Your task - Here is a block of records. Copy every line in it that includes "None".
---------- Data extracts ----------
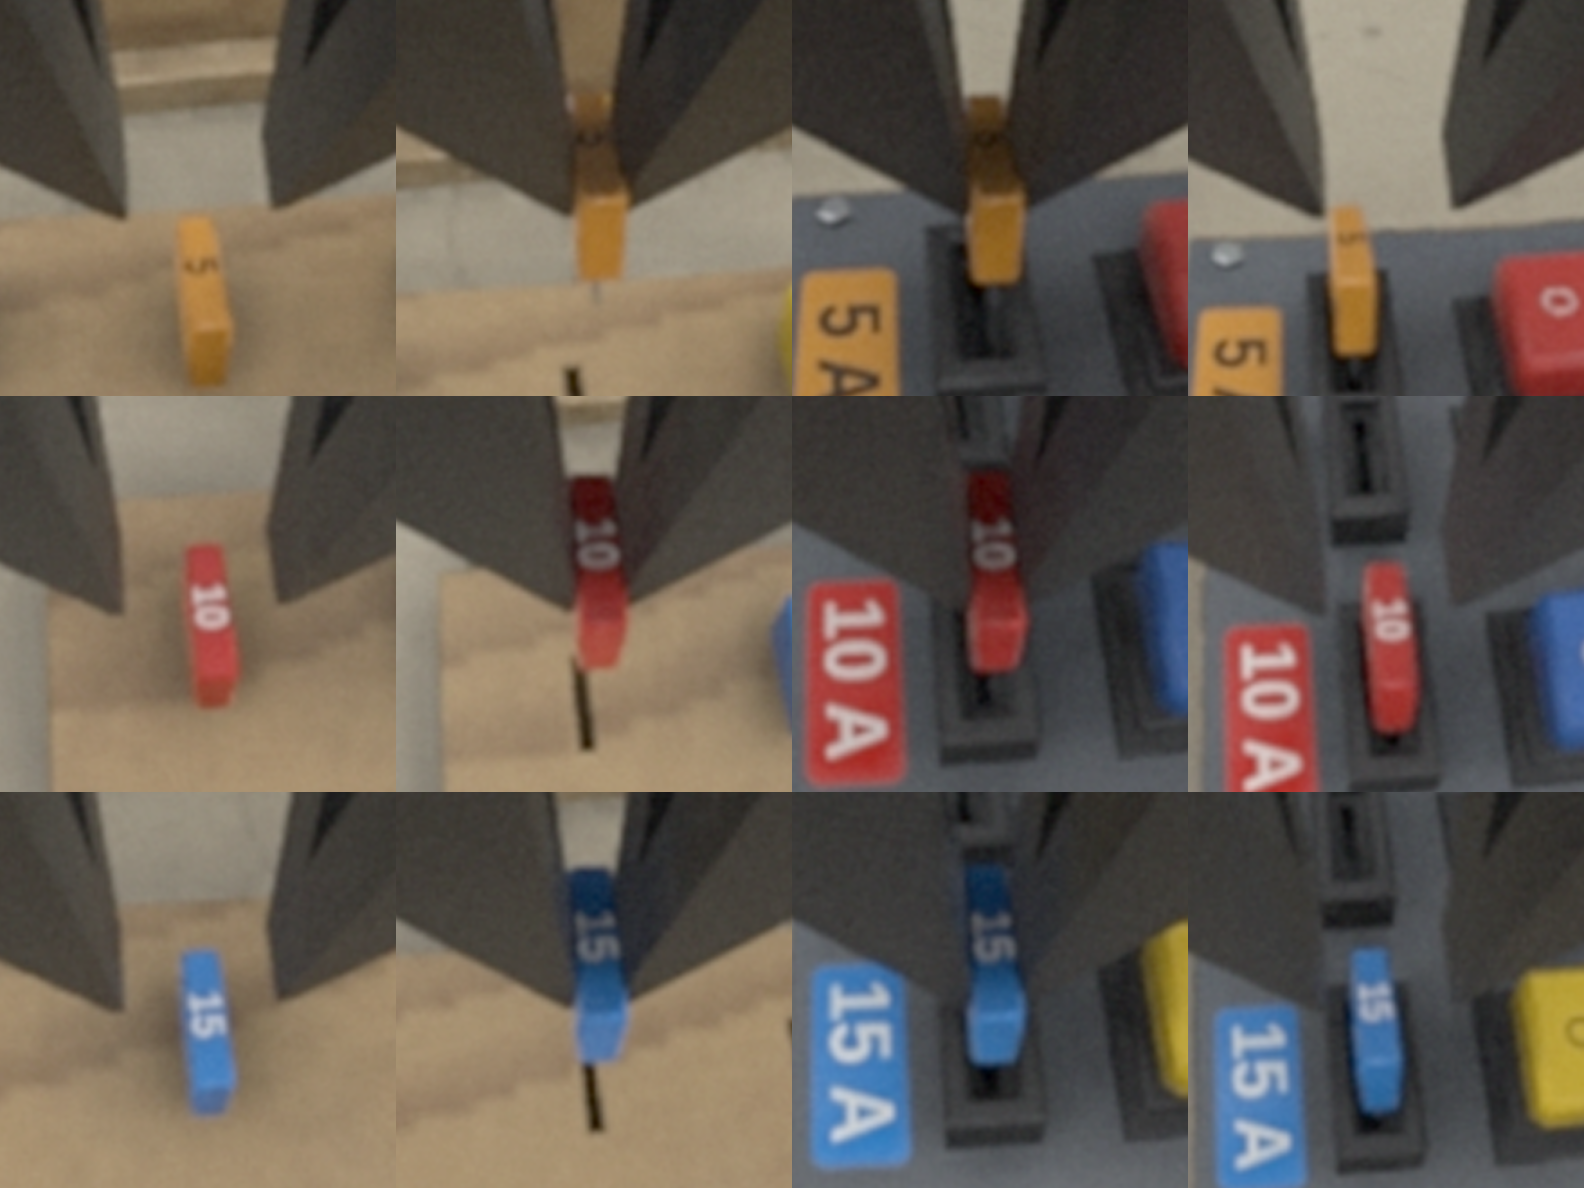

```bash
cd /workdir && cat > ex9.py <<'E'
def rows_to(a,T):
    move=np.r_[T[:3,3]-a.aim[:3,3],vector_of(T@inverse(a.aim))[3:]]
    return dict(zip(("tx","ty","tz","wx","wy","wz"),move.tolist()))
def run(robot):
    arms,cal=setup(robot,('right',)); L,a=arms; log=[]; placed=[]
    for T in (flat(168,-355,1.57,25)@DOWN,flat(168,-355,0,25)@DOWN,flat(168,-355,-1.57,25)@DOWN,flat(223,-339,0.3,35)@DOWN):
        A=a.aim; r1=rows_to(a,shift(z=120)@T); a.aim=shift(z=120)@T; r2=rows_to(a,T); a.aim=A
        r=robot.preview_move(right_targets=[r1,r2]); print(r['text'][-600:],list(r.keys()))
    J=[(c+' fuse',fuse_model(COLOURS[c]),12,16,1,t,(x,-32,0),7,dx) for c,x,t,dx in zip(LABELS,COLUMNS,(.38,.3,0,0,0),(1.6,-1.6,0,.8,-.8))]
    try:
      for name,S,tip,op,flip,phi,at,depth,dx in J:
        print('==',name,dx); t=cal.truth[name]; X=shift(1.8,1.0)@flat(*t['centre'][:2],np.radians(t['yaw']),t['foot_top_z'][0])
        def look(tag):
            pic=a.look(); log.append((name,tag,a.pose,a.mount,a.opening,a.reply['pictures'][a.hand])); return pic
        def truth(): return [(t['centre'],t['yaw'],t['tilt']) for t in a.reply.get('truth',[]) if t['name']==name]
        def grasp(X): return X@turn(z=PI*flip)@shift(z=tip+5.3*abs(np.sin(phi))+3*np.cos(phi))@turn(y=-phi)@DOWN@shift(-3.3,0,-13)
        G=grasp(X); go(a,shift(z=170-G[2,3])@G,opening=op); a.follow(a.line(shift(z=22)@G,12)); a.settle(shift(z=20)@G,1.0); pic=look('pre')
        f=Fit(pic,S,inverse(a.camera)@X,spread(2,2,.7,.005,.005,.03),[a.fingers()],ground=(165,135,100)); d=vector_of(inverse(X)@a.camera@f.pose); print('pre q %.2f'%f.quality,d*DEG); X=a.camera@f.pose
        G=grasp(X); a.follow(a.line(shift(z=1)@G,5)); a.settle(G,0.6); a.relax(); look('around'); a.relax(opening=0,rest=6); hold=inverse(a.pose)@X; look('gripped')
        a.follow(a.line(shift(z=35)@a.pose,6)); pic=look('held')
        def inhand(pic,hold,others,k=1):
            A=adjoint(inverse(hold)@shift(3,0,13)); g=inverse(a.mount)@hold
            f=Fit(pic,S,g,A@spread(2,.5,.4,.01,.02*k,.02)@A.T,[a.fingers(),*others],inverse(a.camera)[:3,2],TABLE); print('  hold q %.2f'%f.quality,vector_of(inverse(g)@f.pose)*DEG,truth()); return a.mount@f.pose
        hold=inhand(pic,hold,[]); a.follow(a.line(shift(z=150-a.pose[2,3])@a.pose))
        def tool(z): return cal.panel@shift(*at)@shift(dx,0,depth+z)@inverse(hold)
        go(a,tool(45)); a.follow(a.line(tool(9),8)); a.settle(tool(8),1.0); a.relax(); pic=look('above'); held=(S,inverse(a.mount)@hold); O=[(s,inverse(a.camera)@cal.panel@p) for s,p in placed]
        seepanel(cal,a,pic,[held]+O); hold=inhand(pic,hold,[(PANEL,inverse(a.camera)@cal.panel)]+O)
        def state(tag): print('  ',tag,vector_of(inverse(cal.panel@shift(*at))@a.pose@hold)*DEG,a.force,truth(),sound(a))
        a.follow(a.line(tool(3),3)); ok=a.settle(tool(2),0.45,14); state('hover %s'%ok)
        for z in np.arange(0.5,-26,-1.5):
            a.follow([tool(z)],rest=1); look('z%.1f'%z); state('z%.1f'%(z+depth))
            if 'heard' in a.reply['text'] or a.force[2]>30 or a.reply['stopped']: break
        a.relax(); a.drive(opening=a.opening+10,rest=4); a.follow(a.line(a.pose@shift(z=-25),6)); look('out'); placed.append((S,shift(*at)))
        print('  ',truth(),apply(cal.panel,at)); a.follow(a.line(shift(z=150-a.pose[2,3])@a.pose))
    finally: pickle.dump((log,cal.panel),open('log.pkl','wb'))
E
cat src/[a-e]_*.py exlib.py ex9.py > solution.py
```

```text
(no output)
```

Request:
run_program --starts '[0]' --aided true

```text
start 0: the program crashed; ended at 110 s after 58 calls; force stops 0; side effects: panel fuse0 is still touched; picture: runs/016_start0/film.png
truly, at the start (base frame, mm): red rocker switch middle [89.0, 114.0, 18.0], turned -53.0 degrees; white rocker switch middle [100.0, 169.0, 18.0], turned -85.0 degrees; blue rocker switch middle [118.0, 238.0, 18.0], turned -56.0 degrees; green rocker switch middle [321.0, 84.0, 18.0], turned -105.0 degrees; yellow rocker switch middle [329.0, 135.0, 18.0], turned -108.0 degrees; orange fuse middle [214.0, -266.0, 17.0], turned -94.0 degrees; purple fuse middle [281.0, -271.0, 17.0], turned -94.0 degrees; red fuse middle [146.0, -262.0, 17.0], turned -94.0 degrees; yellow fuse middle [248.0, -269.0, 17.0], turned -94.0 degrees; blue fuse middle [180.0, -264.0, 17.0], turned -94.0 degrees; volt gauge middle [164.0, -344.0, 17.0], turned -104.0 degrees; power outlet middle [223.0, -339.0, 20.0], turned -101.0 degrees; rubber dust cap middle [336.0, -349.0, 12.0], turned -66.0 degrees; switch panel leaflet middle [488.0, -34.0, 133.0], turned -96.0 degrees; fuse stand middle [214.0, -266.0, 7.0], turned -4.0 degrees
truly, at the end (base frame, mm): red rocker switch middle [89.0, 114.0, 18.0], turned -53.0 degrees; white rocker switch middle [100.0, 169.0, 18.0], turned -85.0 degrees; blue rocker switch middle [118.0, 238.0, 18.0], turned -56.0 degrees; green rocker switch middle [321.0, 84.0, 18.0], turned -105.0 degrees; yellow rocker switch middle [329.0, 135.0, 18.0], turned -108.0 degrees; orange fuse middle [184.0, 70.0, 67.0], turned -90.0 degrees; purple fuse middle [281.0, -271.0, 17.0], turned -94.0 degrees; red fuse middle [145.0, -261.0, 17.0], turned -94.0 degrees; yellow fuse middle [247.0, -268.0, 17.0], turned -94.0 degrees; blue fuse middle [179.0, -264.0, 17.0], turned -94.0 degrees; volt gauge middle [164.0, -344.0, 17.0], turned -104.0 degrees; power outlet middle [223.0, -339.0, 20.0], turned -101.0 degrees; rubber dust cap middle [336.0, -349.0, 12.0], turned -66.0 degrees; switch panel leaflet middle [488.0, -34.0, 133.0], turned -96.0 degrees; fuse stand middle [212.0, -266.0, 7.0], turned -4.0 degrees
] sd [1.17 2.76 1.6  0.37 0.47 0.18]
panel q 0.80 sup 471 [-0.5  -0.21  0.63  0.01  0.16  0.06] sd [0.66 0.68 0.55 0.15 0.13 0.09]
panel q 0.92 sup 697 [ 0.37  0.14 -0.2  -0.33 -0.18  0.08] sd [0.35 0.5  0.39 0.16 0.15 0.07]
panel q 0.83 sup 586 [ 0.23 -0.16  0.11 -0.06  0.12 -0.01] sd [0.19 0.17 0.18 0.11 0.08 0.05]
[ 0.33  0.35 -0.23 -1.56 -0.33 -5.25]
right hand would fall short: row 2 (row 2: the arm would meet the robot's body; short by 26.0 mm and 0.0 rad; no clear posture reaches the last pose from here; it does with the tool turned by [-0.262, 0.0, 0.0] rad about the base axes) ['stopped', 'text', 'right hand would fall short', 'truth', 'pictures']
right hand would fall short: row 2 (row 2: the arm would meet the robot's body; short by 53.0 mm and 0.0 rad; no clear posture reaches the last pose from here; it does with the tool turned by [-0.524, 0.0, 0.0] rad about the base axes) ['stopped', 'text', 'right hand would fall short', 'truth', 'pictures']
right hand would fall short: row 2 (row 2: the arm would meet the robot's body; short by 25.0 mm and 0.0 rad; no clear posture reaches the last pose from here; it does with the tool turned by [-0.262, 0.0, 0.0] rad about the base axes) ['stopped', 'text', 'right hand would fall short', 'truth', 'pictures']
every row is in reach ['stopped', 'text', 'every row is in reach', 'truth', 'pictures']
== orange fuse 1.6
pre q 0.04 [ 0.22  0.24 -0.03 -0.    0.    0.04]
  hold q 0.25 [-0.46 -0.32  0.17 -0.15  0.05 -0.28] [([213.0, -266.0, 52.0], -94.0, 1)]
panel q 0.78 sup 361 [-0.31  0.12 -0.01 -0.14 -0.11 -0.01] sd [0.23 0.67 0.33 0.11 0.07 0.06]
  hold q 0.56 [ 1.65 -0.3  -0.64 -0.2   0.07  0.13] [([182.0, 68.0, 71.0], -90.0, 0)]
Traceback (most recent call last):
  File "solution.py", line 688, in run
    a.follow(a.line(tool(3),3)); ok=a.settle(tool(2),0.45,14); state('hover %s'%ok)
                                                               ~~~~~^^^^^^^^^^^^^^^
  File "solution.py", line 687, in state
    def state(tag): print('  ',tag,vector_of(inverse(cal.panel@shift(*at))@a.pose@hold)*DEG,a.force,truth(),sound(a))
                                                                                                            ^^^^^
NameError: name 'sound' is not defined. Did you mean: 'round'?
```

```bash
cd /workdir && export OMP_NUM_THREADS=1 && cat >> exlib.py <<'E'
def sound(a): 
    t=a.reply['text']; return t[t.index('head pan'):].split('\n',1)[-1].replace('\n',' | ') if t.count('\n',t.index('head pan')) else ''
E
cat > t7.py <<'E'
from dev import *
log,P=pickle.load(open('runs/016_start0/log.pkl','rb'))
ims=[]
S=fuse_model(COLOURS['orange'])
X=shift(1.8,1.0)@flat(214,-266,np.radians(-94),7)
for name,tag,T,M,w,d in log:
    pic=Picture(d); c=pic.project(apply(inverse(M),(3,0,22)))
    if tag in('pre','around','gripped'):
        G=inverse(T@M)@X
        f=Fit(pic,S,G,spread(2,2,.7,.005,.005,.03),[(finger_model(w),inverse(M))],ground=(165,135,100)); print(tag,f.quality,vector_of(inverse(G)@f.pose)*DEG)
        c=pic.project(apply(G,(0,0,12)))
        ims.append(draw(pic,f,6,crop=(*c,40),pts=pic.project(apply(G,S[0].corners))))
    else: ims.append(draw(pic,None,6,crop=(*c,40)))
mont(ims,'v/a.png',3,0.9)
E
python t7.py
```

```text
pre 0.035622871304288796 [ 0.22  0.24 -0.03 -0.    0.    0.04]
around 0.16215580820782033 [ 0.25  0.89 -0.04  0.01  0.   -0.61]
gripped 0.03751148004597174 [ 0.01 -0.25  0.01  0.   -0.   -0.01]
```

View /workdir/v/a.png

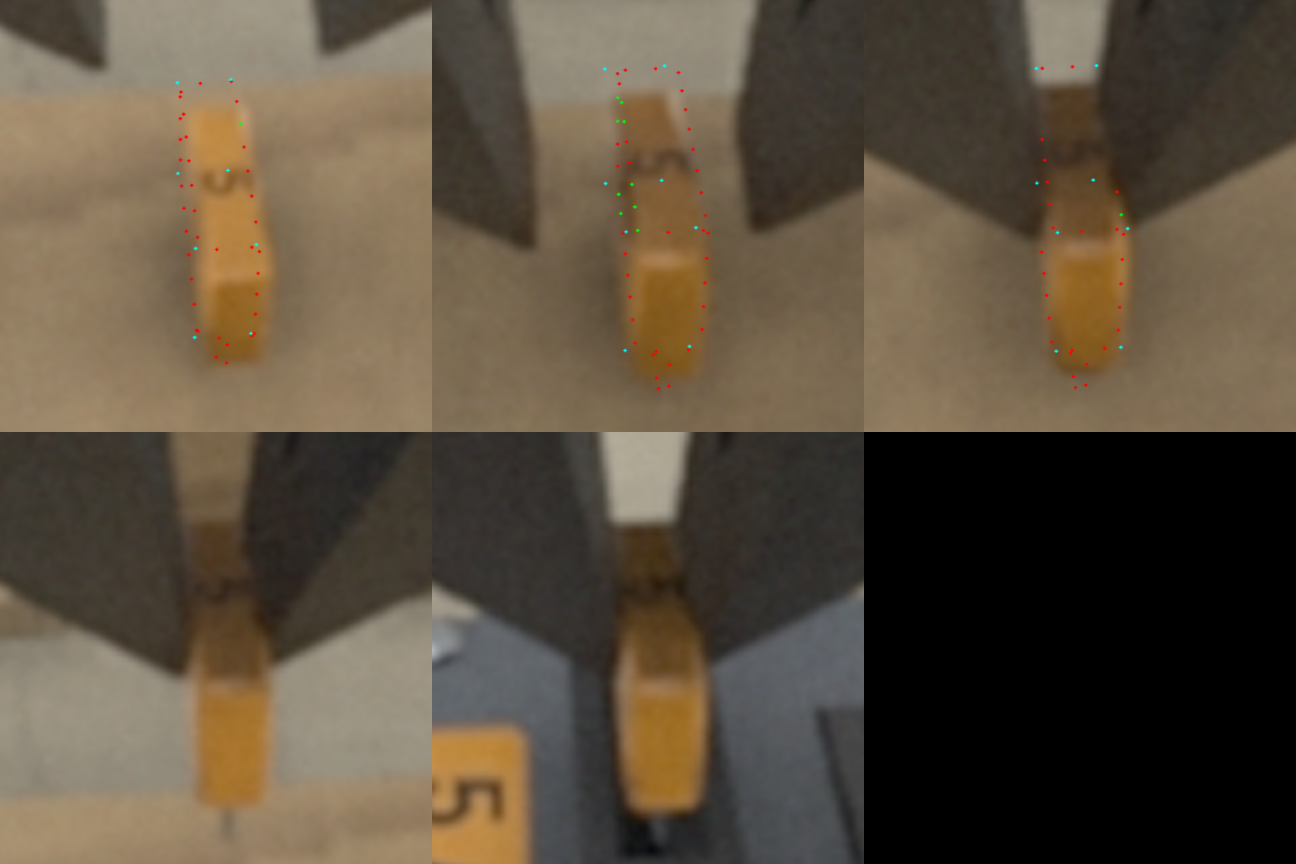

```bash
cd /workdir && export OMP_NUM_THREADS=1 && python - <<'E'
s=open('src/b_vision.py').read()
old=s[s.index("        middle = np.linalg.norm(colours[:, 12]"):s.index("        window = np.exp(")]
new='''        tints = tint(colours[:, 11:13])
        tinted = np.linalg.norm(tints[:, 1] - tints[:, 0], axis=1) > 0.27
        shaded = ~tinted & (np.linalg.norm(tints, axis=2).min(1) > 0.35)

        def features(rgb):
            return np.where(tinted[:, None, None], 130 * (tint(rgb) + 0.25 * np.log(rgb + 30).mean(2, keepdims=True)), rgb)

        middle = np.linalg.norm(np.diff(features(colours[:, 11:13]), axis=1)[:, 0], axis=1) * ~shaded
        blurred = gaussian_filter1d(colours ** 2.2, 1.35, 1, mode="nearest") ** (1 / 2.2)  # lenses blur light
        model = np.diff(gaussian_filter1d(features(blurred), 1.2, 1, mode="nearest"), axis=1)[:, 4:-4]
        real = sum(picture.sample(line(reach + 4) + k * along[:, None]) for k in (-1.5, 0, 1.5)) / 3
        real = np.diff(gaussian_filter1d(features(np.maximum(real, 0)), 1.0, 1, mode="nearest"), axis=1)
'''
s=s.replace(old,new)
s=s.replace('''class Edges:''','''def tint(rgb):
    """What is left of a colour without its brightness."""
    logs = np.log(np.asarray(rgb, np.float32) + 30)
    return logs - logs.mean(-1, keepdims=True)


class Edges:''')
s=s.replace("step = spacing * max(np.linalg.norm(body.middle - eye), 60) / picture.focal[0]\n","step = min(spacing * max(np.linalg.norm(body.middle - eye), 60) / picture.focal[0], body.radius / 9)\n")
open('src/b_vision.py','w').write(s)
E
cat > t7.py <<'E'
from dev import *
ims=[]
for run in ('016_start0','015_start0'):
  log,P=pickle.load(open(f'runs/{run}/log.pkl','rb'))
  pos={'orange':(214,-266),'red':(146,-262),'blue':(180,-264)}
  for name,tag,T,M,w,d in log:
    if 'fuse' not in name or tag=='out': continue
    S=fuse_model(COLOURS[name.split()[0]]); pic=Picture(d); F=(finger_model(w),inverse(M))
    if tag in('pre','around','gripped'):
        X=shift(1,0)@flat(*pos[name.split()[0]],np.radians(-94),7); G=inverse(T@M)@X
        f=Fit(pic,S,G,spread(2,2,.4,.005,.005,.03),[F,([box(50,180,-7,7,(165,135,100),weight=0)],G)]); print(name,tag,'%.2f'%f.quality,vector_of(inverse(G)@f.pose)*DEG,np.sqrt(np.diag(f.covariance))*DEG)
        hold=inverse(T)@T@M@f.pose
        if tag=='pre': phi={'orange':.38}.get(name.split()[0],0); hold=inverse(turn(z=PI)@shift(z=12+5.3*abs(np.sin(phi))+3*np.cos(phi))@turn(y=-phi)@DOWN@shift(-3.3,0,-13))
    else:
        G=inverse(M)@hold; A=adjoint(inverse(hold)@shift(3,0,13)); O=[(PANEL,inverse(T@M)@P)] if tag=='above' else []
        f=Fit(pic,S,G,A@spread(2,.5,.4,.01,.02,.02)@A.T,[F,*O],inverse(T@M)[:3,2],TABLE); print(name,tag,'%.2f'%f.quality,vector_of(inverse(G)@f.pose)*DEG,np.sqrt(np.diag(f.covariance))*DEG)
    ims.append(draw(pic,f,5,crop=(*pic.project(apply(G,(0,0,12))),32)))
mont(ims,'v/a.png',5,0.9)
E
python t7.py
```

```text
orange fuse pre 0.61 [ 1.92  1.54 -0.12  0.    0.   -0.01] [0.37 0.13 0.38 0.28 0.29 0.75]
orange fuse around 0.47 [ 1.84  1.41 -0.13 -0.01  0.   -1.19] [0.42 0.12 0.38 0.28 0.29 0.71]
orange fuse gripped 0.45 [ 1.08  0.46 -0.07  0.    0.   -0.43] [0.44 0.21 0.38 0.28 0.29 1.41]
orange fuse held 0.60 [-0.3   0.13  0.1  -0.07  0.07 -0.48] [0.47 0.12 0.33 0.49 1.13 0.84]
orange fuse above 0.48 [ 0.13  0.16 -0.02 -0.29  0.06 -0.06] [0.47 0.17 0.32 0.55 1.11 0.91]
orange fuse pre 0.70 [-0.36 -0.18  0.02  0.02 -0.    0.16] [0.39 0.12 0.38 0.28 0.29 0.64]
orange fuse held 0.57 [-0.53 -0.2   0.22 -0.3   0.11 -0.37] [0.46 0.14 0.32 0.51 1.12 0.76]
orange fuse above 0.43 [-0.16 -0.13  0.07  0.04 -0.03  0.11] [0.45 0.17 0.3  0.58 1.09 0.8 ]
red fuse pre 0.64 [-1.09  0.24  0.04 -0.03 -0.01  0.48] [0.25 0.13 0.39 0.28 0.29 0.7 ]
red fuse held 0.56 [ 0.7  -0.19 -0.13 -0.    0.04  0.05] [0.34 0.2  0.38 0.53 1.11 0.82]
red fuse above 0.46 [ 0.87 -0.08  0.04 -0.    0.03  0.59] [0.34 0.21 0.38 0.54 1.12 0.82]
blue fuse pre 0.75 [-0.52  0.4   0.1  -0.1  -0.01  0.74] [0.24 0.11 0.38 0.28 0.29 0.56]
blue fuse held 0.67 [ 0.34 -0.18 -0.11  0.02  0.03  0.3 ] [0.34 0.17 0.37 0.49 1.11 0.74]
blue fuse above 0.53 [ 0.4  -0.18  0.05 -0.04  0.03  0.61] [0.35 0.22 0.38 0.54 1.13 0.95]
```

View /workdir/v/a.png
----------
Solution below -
    else: ims.append(draw(pic,None,6,crop=(*c,40)))
            return np.where(tinted[:, None, None], 130 * (tint(rgb) + 0.25 * np.log(rgb + 30).mean(2, keepdims=True)), rgb)
        real = sum(picture.sample(line(reach + 4) + k * along[:, None]) for k in (-1.5, 0, 1.5)) / 3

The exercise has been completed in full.